第13章 Interlude(間奏)※一部、微裏あり
何はともあれ、イルミは今回予定されていたエレオノーラへのレッスンの務めを完了した。
王宮の長い回廊を歩きながら、イルミは気怠そうに目を細める。
夜の回廊は静まり返っていた。
等間隔に並ぶ壁灯だけが、淡い琥珀色の光を落としている。

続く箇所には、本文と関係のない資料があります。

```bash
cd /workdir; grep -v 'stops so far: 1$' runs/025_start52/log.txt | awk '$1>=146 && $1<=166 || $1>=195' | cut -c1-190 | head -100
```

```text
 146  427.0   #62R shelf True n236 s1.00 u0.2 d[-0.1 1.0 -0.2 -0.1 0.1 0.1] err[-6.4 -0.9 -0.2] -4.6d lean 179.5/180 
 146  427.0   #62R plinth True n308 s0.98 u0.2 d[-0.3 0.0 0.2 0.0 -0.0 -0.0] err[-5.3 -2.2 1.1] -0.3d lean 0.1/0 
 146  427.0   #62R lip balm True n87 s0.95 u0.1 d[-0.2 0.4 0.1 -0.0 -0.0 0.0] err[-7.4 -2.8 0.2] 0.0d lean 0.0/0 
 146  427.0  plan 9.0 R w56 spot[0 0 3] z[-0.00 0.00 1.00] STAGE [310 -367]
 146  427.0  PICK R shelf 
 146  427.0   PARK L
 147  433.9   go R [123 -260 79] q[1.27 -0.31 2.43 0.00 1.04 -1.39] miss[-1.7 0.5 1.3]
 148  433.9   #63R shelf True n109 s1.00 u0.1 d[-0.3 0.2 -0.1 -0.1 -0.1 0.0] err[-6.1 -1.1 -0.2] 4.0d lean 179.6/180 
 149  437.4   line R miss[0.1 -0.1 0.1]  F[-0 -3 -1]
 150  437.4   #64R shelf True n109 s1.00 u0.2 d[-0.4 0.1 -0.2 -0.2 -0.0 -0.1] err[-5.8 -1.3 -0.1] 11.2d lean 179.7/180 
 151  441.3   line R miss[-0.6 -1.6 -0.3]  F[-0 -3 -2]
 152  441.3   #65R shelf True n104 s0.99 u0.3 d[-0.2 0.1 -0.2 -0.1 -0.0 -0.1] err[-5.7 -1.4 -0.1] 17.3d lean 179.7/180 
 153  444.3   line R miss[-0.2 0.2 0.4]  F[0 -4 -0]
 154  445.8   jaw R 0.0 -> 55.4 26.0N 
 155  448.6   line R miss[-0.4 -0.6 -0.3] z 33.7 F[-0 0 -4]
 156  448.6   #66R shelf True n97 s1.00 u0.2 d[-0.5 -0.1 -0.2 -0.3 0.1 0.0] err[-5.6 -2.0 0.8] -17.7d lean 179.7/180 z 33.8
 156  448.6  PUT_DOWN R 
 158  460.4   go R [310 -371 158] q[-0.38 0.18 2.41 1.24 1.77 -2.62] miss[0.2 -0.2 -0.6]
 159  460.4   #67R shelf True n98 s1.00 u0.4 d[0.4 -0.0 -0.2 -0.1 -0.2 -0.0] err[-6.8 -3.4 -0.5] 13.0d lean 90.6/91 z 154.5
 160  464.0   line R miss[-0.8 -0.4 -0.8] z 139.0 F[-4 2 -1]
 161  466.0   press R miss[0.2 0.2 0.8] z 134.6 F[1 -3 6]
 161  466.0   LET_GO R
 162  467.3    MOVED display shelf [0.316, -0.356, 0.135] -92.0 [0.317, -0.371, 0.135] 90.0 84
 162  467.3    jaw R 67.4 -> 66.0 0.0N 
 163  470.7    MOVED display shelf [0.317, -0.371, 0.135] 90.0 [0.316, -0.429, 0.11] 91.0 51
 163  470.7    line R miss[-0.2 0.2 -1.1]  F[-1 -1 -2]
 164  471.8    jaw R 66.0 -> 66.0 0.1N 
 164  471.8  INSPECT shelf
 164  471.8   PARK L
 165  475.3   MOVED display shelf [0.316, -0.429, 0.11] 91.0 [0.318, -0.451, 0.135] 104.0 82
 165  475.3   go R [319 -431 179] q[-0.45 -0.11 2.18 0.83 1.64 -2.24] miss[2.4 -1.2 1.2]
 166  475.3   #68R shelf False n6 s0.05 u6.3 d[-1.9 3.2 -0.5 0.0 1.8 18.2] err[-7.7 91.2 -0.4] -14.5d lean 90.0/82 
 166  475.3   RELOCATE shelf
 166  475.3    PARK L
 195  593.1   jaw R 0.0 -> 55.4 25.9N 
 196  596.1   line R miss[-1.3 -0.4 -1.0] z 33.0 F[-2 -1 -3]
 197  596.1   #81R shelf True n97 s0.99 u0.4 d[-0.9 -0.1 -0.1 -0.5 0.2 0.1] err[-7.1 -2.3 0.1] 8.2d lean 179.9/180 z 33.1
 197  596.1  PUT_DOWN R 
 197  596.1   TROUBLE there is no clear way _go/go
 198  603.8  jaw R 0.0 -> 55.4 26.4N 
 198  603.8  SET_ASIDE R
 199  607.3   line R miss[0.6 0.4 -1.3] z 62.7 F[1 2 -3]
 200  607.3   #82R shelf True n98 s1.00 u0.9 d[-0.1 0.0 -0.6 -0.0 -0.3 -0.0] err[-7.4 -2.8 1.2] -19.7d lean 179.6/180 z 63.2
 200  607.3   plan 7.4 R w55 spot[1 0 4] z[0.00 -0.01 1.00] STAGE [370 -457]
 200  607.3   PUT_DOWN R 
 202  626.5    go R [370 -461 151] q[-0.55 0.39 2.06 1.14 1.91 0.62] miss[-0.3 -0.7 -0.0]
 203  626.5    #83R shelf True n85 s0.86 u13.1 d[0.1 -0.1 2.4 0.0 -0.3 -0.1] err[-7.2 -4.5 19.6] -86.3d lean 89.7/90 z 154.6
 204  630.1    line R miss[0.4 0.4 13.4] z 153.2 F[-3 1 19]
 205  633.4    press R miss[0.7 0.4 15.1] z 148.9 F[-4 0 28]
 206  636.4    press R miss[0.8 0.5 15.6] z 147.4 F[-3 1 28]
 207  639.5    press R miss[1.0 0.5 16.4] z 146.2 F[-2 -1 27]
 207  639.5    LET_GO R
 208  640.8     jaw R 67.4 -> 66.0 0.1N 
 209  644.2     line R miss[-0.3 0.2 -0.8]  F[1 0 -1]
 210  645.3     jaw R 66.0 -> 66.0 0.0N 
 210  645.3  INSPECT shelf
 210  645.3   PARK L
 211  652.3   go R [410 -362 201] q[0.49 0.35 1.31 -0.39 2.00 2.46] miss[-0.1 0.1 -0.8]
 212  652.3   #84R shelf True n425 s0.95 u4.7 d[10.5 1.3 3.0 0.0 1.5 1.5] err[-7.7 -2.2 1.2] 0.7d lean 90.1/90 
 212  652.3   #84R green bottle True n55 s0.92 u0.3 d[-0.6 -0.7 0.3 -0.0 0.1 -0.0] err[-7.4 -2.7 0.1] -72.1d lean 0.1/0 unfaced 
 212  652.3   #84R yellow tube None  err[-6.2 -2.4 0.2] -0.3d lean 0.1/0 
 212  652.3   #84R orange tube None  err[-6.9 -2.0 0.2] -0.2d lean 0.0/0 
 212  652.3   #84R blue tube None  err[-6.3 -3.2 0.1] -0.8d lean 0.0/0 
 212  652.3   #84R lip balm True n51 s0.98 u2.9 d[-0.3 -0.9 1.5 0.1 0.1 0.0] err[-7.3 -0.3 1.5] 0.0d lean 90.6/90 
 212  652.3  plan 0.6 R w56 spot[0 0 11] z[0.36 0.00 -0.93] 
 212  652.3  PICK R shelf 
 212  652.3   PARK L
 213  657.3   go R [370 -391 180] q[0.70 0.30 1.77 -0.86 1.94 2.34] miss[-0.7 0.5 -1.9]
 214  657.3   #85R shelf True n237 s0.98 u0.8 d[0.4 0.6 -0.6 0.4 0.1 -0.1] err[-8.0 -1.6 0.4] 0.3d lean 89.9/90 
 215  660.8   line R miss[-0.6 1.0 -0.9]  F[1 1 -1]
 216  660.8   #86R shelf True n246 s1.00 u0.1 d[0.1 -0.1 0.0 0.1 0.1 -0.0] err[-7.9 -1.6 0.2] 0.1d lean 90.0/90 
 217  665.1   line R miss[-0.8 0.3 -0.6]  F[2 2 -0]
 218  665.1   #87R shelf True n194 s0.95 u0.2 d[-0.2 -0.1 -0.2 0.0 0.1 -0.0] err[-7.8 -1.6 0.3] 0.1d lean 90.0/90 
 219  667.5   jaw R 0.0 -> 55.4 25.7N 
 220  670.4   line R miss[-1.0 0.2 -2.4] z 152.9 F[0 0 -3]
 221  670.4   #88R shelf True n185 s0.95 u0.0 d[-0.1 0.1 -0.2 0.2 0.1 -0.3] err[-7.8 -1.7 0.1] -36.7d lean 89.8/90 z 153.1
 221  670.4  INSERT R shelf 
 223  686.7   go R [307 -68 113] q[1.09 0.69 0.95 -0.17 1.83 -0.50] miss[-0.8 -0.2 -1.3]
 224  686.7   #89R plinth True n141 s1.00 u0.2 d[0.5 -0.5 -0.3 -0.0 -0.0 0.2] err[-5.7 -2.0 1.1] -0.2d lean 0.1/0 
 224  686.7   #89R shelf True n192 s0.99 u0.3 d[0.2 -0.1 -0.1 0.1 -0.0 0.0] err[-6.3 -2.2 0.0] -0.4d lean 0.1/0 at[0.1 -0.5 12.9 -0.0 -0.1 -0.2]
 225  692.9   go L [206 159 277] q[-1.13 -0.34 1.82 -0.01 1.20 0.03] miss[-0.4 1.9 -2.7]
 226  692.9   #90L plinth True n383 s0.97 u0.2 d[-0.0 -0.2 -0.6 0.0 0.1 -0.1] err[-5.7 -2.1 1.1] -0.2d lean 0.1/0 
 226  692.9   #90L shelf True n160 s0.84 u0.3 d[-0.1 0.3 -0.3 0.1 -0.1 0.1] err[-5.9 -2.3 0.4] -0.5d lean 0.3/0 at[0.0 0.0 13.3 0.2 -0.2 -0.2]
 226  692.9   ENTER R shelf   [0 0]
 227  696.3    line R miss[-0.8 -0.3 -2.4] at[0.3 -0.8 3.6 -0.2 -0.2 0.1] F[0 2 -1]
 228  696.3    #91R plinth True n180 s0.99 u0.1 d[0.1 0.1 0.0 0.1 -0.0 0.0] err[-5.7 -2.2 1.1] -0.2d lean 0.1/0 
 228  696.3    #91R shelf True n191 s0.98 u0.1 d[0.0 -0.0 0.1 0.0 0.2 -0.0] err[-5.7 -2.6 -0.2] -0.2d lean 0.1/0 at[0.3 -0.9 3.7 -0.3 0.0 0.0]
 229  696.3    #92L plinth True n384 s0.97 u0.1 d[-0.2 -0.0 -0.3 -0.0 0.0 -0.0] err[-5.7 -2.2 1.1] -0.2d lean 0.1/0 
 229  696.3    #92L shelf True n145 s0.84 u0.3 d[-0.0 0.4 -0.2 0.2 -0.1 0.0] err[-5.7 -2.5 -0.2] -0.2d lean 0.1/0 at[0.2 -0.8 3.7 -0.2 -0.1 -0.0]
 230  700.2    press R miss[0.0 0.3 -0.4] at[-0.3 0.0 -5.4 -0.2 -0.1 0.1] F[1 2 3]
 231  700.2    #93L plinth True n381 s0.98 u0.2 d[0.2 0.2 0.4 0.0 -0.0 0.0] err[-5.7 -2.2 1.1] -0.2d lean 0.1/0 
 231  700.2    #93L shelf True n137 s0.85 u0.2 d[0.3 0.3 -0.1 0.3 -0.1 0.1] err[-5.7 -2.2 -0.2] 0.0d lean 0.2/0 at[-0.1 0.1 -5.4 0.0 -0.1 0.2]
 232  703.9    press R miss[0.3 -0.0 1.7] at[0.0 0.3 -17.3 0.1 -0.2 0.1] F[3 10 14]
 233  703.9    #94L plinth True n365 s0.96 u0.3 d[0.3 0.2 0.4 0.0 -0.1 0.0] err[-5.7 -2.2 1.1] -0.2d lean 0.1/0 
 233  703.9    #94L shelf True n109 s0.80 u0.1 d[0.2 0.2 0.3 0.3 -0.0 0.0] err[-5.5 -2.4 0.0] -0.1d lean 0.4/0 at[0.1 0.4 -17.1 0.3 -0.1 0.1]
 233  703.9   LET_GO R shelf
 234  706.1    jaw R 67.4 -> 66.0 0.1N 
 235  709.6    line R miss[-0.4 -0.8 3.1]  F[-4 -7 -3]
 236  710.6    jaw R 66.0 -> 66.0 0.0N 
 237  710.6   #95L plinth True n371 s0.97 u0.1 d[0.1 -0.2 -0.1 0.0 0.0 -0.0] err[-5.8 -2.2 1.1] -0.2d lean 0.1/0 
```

磨き上げられた大理石にその光がぼんやり滲む。
昼間は貴族達の声や靴音で満ちていた場所も、今は広すぎるだけの空間だ。
遠くで足音が響き、すぐに消える。
広い回廊は、音までも飲み込んでしまうようだった。
イルミは歩みを進めながら、サッと横髪をかき上げる。
今日はもう遅い。
今からパドキア共和国の自宅へ戻るのは現実的ではない。
(……馬車だけ手配して、宿へ戻るか)
近くにいる従者を探して辺りへ視線を巡らせる。
すると、遠ざかったはずの気配が再びこちらへ近づいてきた。見れば向こうから一人の従者が足早に近づいてくる。
「ゾルディック様。こちらにいらっしゃいましたか」
従者は広い回廊を駆け回ってでもいたのだろうか、息を切らしている。
「何?」
「何かご入り用でしたらお申し付けをと、侍従長より」
随分気の利くことをする。
イルミは軽く眉を上げたあと、淡々と口を開いた。
「明日の朝、パドキアまで向かう馬車を一台用意して。できれば揺れの少ないもの」
「承知致しました。手配しておきます」
従者は一礼する。
それからどこか言いにくそうに視線を伏せた。
「……それと」
「?」
「陛下がお呼びです」
去ろうとしたイルミの足が僅かに止まる。
「今?」
「はい。執務室へお越しいただきたいとのことです」
――面倒だな。
そう思いながらも、イルミは特に表情を変えなかった。
「そう」
イルミは短く息を漏らすと、ゆっくり踵を返した。